Вся кровь кинулась в лицо Отто.

— Аа! — крикнул Готтхольд. — Теперь посмей взглянуть в лицо твоей жены! И красней перед нею за себя. Эта женщина, которую ты взял за себя и затем потерял! Она воплощение женской красоты, вся ее душа отражается в ее глазах! Это настоящая женщина, Отто!

— Ты, я вижу, изменил свое мнение о Серафине, — сказал Отто.

— Изменил! — воскликнул доктор, ярко покраснев. — А разве я был когда-нибудь иного мнения о ней? Признаюсь, я восхищался ею там, в зале совета, когда она сидела молча и неподвижно, и только нога ее нервно стучала под столом по ковру; я любовался ею, как любовался бы ураганом! И будь я один из тех людей, которые решаются на брак, то именно она, а не другая была бы той приманкой, тем соблазном, который мог бы меня заставить решиться на что-нибудь подобное! Она манит, как Мексико манило Кортеса; предприятие трудное, опасное, и туземцы враждебные, я скажу, даже жестокие, но метрополия вымощена золотом, и легкий ветерок дышит райскими ароматами. Да, мне кажется, что я мог бы пожелать быть этим завоевателем! Но волочиться за фон Розен! Нет, воля твоя, этого я понять не могу, и никогда не пойму! Никогда! Чувственность? Я отвергаю эту чувственность! Что она в сущности из себя представляет? Зуд! Любопытство!…

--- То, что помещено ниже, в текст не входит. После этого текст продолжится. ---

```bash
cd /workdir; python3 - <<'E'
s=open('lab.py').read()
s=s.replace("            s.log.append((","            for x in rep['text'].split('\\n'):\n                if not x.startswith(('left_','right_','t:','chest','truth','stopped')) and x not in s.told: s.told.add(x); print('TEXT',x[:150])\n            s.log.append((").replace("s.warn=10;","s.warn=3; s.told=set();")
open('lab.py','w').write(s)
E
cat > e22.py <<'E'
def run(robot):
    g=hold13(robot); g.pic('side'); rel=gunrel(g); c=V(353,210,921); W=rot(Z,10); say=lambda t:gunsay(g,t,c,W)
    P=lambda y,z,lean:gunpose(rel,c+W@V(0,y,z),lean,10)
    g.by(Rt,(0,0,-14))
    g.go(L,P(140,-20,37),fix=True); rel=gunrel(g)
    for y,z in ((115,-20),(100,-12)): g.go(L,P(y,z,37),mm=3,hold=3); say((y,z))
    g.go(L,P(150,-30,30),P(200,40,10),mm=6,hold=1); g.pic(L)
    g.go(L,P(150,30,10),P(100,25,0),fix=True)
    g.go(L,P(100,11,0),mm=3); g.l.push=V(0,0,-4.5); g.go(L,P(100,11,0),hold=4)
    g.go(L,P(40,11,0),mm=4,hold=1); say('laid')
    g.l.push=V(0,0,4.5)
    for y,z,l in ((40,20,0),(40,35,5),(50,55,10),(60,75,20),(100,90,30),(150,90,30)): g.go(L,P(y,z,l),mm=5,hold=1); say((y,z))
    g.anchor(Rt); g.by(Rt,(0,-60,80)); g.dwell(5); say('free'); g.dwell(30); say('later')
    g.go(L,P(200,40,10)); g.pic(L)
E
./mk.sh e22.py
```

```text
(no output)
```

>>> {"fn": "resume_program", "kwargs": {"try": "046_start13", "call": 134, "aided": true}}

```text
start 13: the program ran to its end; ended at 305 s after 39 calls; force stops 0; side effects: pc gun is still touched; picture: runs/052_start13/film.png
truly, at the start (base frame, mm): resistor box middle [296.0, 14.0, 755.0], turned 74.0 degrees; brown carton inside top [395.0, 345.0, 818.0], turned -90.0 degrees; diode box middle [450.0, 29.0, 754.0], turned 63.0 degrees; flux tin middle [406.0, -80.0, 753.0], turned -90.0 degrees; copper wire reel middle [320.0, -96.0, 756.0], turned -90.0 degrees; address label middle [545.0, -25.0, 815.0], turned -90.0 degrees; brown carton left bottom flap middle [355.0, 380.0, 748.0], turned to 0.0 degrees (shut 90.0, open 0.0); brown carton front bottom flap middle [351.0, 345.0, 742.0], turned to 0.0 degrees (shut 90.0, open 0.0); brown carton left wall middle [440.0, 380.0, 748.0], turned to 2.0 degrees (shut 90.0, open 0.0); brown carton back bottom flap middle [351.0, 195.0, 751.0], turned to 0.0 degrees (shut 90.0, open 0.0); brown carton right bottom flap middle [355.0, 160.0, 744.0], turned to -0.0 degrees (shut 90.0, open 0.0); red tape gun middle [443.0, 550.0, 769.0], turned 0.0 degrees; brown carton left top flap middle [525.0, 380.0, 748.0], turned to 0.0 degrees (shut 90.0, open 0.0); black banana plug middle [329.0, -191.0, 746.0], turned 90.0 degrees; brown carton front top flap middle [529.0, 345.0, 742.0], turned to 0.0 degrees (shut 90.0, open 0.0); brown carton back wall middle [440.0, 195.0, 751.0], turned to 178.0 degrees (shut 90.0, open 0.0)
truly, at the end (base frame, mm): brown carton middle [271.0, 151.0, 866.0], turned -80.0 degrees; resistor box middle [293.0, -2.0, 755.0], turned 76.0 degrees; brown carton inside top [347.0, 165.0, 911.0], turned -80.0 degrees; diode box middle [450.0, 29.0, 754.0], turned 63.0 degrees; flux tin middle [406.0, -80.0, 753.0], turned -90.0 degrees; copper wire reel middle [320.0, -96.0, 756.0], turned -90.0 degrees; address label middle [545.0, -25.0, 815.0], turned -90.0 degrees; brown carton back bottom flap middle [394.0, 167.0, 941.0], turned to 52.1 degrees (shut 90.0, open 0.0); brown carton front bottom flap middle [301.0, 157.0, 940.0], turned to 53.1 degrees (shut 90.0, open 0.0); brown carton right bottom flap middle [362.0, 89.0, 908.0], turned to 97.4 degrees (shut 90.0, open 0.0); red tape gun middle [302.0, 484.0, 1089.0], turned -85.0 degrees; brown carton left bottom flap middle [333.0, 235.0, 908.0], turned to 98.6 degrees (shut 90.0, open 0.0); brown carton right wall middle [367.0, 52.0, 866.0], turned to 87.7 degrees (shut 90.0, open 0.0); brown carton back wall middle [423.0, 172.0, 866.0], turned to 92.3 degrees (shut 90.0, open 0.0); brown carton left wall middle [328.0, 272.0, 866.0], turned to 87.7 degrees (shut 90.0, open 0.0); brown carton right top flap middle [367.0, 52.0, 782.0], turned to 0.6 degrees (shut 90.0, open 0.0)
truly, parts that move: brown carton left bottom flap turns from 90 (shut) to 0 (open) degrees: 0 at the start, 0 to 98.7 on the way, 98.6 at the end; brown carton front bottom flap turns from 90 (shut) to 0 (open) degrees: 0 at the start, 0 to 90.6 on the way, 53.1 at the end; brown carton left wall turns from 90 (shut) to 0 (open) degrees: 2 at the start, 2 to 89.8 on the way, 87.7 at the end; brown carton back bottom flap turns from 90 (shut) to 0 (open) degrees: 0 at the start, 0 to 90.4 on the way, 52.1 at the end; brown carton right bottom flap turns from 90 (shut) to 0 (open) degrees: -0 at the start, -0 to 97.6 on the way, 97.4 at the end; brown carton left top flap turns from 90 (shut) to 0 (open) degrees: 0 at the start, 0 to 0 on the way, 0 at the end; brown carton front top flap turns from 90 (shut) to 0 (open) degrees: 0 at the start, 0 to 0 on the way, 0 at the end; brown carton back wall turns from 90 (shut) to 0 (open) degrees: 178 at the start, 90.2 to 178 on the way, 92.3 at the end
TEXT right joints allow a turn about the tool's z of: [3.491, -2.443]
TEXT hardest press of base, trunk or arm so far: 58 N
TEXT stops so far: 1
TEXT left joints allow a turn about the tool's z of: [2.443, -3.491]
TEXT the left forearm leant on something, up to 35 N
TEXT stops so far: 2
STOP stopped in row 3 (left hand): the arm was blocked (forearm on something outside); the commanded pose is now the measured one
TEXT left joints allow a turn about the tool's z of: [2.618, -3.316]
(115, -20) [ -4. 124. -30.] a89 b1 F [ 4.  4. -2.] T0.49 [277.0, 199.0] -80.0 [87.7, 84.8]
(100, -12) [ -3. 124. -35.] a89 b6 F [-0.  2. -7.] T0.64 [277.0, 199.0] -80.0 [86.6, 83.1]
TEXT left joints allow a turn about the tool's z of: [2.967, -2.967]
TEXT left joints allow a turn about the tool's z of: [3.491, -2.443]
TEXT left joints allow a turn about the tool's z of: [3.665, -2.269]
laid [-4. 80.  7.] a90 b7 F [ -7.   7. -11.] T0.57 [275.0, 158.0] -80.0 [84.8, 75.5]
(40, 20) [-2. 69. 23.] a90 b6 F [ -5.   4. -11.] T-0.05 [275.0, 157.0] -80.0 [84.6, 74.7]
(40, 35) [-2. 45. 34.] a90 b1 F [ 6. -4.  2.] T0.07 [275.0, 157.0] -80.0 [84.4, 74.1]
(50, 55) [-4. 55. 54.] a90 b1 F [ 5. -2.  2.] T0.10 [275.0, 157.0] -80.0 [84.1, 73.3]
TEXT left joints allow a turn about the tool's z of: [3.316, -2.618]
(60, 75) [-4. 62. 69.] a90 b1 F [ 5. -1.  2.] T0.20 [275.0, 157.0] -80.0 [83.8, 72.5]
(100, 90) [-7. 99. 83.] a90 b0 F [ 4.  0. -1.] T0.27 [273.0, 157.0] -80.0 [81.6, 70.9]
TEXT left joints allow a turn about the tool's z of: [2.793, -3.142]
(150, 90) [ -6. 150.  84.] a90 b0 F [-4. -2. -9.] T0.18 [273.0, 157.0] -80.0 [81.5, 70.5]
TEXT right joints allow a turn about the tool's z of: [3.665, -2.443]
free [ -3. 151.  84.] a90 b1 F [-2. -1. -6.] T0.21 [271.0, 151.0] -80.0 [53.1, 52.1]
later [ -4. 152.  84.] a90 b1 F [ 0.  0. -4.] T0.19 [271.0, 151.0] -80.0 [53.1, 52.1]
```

— Да ты кому это говоришь? — воскликнул Отто. — Я думаю, что ты лучше, чем кто-либо, знаешь, что я люблю свою жену!

— О, люблю! — засмеялся Готтхольд. — Любовь, великое слово, оно, конечно, встречается во всех словарях, и все охотно злоупотребляют им, но если бы ты ее действительно любил, она платила бы тебе тоже любовью. Скажи мне, что она требует? Немного рвения, немного напряжения — вот и все!

— Тяжело любить за двоих, — промолвил принц.

— Тяжело? А в этом пробный камень! Я хорошо знаю своих поэтов! — воскликнул доктор. — Мы все лишь прах, лишь пыль и пламя! Мы все слишком безводны, чтобы выкосить палящий зной жизни; любовь, как тень большой скалы, должна нам дать прохладу и приют, и отрадный отдых, да и не только возлюбленному, но и его любовнице и детям, которыми они награждают их; и даже друзья их должны находить отдых и покой на краю этого невозмутимого мира! Та любовь не любовь, которая не может создать себе прочного домашнего очага! А ты, ты зовешь любовью ссоры и свары, и вечную воркотню, и упреки, выискивание вины и обид! Ты зовешь любовью — перечить ей во всем, попрекать в лицо, — открыто обвинять и оскорблять! Это любовь?

— Готтхольд, припомни, ты не справедлив! Ведь я тогда отстаивал интересы моей страны, — сказал Отто.

— Это хуже всего! Ты не мог даже понять, что ты был не прав! — воскликнул доктор. — Ты не сообразил, что дойдя до того, до чего они уже дошли, отступление было невозможно, что оно было равносильно окончательной гибели!